Dans un monde qui se traversait à pied en quelques heures, les dieux n’étaient pas des entités abstraites et distantes. Les prières ne se lançaient pas avec espoir vers le ciel ; elles s’adressaient à voix haute et recevaient des réponses immédiates. Tellur était le dieu minéral d’Azaroth. Il avait son temple au fond de la faille où coulait le fleuve de lave. Du pas de sa porte, on voyait la grande cascade de lumière qui tombait depuis le cimetière, au bord de la falaise. Un escalier taillé dans la roche descendait des dernières tombes jusqu’au fond du gouffre, et en deux endroits il passait derrière la cascade. Un chemin de cendre battue longeait le fleuve, étriqué entre lave et paroi, puis le franchissait sur un pont de pierre pour se terminer à la porte de Tellur.

Son temple était une unique pièce : quatre murs et un toit d’obsidienne lisse et opaque. Un lit de basalte, une table de granite et un trône de marbre, aux dimensions de leur propriétaire ; tel était l’humble mobilier du seigneur de la terre. Lorsqu’il ne travaillait ni ne se reposait pas, il mangeait : les seules offrandes qu’il acceptait étaient les nourritures terrestres. Comme les démons ne mangent pas par nécessité, presque toute la cuisine Azarothéenne lui était destinée. Il se nourrissait de ce labeur et du ka des prières, et en retour il peuplait la pierre de joyaux et de minerai.

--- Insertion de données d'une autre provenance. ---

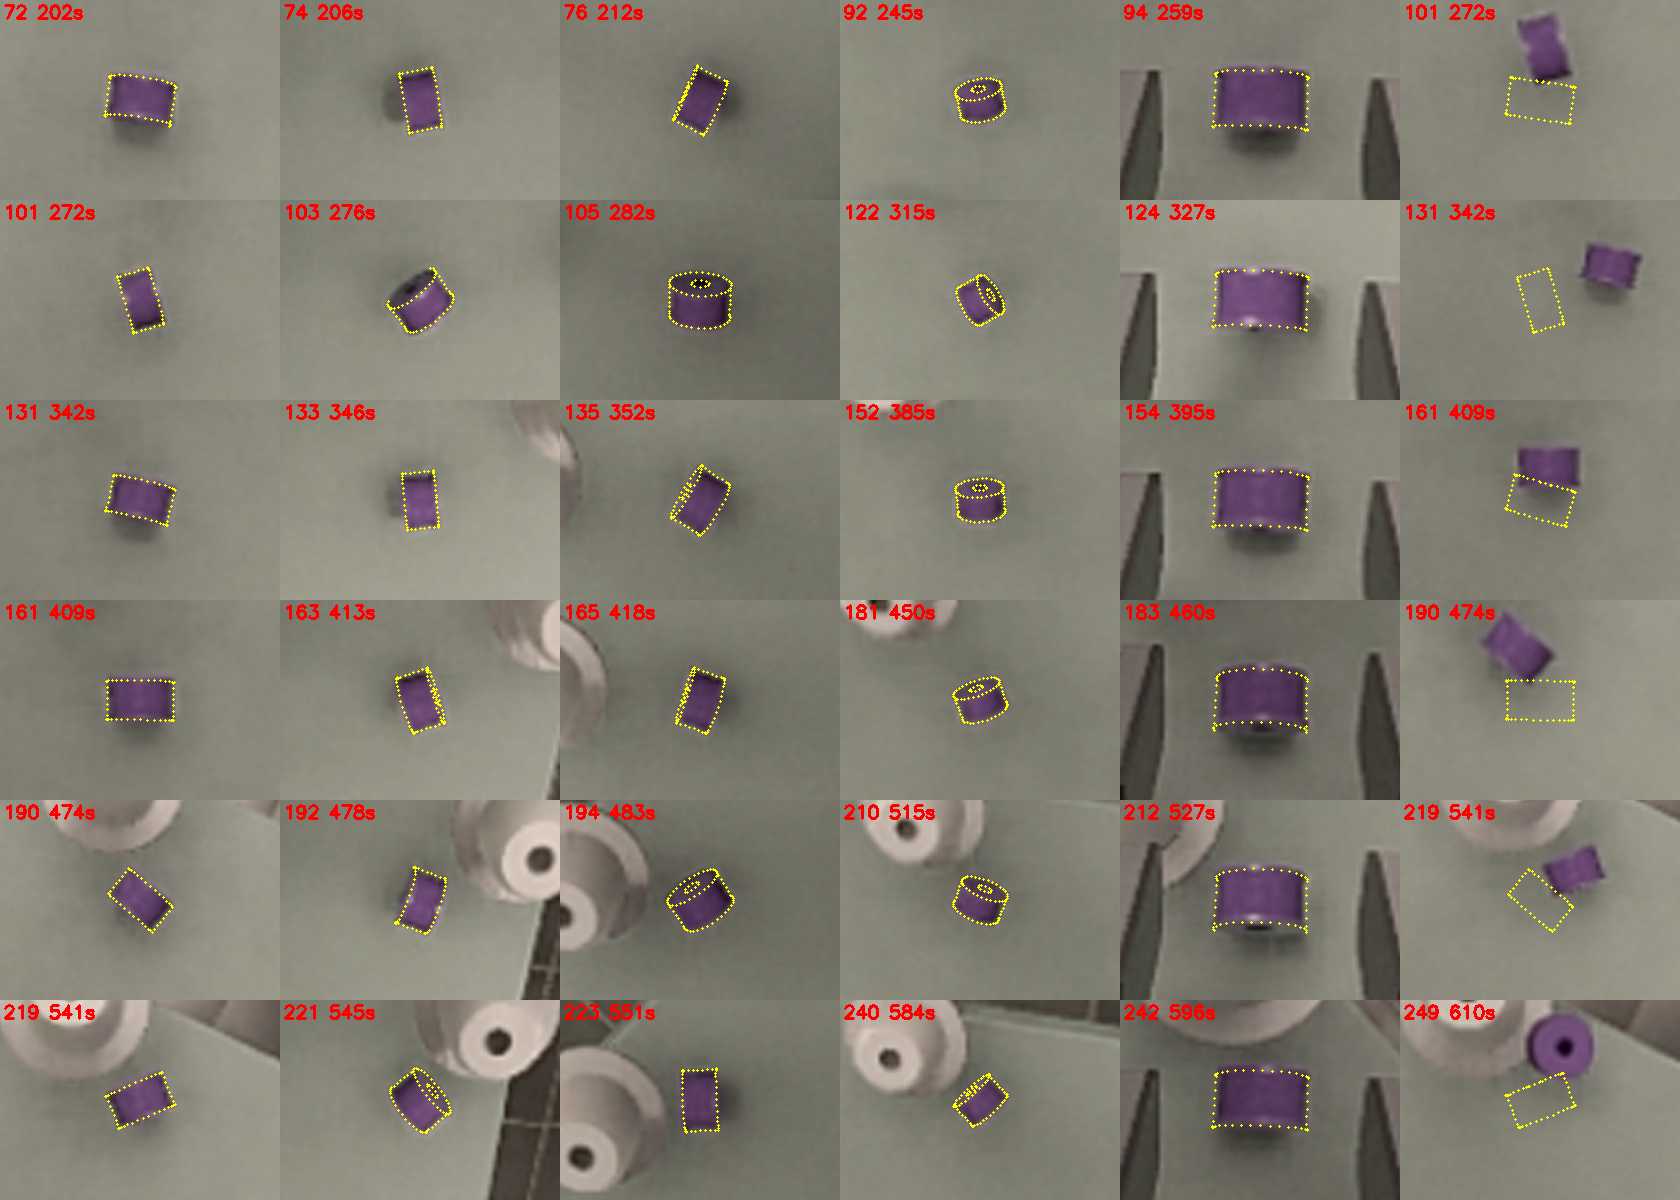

Un jour, le seigneur d’Azaroth daigna se lever de son trône, sortir de sa cité volcanique, descendre l’escalier de pierre et se présenter en personne au temple de Tellur. Attablé, le géant lui adressa tout juste un regard avant de poursuivre son festin quotidien. Ce jour-là, il avait des côtes de salamandres géantes braisées, du miel d’abeilles de feu et du pain de seigle cendré. Sans se répandre en politesses, le seigneur en vint aux faits :

« Je lève une armée en ce moment même, mas nous manquons d’armes. Je veux que tu donnes plus de minerai aux forgerons de l’est. »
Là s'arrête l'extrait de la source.